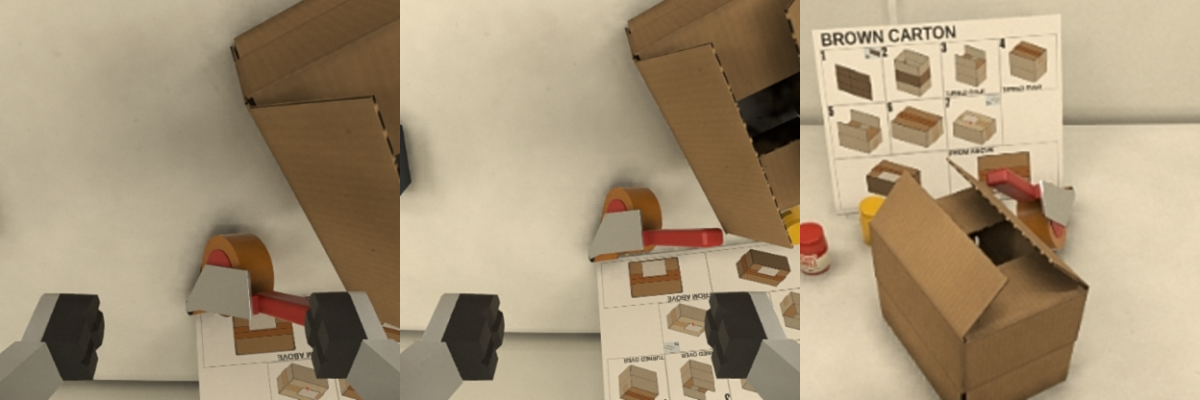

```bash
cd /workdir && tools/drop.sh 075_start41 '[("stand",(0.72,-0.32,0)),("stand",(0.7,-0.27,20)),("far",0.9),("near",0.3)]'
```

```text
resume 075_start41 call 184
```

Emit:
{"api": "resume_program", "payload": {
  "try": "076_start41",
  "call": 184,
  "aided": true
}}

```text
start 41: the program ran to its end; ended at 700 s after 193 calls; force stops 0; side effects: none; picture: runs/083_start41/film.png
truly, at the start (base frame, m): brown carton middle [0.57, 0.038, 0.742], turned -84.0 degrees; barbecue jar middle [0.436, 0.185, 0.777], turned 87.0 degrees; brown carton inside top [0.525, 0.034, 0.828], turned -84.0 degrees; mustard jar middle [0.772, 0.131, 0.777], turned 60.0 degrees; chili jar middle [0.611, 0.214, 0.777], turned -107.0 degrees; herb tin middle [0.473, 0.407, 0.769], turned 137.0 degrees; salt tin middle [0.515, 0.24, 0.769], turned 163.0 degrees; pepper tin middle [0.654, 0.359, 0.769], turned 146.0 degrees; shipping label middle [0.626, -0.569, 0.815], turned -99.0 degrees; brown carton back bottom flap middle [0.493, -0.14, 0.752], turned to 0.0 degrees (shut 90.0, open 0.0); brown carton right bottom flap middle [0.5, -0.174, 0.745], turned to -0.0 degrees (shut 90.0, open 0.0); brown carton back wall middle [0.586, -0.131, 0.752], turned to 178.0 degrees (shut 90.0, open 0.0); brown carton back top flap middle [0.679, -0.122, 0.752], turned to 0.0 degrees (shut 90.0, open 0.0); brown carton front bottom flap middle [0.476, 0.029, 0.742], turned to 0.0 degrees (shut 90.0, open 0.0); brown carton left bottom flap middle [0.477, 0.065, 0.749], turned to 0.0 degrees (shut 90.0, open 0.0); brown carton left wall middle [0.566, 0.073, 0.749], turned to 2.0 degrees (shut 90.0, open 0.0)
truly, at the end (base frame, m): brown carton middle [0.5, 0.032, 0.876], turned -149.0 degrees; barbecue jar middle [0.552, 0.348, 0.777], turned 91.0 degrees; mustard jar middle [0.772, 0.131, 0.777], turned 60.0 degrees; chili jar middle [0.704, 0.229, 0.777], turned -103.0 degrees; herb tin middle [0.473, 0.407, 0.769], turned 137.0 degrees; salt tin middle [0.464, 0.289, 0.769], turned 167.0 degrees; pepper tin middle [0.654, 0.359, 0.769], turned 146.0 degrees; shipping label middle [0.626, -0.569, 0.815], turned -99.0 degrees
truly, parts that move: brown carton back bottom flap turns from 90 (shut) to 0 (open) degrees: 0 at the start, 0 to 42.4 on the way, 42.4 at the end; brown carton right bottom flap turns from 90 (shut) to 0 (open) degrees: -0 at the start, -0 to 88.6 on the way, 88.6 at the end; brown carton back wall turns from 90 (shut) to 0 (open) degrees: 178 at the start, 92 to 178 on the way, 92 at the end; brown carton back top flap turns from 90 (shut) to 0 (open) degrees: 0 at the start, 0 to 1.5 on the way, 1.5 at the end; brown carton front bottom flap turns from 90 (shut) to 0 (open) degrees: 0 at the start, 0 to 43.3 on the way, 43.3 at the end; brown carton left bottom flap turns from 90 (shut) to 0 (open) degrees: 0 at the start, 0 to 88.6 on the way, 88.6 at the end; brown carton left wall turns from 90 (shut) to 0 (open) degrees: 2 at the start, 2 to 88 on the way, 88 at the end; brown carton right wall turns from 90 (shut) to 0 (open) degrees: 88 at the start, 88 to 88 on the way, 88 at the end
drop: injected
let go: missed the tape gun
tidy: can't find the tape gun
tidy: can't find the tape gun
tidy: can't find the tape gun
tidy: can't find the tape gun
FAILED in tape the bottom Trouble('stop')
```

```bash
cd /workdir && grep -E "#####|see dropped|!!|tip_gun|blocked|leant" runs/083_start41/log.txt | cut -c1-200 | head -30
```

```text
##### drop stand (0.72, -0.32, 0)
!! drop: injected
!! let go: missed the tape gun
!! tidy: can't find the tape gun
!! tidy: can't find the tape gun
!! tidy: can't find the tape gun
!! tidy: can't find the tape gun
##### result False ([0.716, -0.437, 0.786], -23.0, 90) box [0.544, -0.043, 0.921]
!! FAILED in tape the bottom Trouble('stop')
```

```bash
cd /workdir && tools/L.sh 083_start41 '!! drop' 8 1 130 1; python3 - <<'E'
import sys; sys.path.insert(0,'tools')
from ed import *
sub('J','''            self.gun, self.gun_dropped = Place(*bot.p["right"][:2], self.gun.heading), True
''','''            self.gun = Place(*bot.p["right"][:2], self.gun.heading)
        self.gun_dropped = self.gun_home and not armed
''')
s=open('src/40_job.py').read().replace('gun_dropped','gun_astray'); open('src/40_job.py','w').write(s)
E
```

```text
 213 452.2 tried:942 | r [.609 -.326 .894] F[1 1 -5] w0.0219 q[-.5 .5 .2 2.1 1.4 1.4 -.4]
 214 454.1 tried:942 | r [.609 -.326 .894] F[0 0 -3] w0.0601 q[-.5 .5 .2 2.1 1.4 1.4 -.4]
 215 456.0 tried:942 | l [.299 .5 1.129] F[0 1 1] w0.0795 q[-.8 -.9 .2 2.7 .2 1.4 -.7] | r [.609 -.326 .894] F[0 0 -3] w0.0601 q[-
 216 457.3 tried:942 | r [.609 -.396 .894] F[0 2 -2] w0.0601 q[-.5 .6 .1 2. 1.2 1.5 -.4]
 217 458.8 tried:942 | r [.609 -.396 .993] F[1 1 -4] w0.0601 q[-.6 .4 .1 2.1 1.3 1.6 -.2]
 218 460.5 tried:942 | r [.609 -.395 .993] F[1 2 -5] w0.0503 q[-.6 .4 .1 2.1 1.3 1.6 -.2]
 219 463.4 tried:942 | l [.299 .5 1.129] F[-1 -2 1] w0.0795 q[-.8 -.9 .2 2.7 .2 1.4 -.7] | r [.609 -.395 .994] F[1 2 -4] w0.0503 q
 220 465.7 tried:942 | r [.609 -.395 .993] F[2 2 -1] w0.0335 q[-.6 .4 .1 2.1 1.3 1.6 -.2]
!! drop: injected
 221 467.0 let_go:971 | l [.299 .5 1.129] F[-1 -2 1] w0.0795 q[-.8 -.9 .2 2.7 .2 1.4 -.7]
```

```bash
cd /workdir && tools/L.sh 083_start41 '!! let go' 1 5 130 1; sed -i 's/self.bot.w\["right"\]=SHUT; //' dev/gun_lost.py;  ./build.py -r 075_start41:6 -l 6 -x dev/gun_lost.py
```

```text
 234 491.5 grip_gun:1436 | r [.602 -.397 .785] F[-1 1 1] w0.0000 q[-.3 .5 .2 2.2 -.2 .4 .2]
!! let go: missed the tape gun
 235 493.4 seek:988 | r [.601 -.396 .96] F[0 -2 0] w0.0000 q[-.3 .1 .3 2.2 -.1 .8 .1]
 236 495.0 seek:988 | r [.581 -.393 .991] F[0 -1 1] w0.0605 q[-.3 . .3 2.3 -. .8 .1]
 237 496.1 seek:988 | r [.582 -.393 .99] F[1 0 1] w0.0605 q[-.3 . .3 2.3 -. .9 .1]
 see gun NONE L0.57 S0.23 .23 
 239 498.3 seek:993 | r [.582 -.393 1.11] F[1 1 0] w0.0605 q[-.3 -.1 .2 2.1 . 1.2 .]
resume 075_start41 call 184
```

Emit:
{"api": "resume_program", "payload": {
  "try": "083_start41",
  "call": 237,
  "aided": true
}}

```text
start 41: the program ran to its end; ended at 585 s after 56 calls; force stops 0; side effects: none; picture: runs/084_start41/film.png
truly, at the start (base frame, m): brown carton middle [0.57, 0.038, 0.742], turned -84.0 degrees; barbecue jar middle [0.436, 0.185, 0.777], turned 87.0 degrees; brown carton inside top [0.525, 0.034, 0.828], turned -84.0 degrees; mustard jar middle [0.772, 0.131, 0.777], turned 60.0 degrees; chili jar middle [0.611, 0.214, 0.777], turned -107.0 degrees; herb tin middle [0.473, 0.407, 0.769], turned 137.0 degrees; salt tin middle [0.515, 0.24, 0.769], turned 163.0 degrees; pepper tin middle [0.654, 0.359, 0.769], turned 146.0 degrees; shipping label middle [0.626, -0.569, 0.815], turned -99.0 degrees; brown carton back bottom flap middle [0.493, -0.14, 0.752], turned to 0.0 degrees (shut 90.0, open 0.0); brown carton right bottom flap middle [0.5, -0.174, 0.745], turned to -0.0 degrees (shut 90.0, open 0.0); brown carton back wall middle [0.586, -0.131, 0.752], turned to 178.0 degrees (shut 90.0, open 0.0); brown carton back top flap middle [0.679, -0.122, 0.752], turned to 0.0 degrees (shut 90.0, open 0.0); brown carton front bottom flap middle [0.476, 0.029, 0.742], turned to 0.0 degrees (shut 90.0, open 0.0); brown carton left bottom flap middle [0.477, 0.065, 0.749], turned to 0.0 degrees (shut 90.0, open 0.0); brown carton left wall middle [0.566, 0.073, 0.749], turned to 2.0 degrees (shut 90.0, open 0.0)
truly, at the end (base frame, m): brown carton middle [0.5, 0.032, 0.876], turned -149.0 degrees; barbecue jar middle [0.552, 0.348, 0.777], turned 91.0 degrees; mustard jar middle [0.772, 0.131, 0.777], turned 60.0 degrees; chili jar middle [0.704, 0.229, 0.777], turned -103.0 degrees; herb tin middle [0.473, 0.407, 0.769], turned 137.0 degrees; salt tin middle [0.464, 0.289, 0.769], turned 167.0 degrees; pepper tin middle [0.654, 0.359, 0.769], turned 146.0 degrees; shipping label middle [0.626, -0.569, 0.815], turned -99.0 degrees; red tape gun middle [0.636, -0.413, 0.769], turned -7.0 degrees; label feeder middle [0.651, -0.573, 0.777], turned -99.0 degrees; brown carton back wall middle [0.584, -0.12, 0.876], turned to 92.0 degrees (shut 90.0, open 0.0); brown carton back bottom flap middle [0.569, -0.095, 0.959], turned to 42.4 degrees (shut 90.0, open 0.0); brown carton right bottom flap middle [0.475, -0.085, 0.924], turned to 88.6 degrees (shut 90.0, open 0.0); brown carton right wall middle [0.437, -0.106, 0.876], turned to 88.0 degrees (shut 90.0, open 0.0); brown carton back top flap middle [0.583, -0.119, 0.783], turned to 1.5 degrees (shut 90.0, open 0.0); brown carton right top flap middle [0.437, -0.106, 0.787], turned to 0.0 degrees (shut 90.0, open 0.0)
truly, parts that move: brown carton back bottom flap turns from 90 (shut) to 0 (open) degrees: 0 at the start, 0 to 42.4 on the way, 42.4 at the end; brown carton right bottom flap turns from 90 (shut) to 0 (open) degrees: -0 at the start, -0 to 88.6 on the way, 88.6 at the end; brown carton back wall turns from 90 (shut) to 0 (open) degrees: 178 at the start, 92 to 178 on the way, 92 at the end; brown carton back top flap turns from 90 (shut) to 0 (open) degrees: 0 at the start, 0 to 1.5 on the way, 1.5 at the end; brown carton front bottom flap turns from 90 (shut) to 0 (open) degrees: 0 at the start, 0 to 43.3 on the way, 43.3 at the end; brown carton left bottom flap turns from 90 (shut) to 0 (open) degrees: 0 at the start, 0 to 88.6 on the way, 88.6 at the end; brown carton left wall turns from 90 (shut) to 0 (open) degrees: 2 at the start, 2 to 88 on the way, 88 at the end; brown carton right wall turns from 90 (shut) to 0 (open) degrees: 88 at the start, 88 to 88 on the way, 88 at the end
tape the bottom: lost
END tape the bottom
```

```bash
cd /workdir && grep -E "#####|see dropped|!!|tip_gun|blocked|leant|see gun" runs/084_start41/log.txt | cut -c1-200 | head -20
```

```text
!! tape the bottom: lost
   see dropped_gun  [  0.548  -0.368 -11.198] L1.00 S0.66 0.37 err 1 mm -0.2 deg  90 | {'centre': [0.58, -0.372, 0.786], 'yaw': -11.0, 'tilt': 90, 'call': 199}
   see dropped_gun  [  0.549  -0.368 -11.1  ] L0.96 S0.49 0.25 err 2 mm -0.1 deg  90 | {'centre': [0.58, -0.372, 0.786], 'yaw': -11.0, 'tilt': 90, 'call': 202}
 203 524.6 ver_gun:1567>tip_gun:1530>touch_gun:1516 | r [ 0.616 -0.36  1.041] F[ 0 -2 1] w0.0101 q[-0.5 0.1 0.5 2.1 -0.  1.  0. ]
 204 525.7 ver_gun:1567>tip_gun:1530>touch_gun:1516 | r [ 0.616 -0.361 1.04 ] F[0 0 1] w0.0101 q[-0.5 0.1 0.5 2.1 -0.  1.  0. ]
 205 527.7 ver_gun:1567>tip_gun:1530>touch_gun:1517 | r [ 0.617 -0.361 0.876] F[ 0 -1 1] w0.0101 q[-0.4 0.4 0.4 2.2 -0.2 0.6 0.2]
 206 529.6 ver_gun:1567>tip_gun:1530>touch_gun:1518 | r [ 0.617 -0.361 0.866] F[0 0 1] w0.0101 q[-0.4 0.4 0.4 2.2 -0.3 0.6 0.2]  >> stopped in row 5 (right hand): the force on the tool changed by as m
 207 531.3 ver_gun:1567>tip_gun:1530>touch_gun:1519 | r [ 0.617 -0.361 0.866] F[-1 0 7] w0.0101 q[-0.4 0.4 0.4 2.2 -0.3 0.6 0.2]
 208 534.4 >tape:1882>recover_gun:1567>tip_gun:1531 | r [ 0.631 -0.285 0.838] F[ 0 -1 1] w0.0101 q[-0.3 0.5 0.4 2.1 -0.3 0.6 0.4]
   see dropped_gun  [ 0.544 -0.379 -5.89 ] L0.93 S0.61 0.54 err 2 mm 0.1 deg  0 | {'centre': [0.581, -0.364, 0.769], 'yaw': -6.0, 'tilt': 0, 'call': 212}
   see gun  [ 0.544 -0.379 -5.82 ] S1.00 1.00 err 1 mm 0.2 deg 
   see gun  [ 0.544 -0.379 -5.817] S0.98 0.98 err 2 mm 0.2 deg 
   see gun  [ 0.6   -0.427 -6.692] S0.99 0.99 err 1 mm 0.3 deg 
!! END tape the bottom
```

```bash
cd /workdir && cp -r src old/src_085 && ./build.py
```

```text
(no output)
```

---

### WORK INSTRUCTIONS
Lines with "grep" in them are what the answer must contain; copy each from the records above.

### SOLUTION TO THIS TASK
cd /workdir && grep -E "#####|see dropped|!!|tip_gun|blocked|leant" runs/083_start41/log.txt | cut -c1-200 | head -30
cd /workdir && grep -E "#####|see dropped|!!|tip_gun|blocked|leant|see gun" runs/084_start41/log.txt | cut -c1-200 | head -20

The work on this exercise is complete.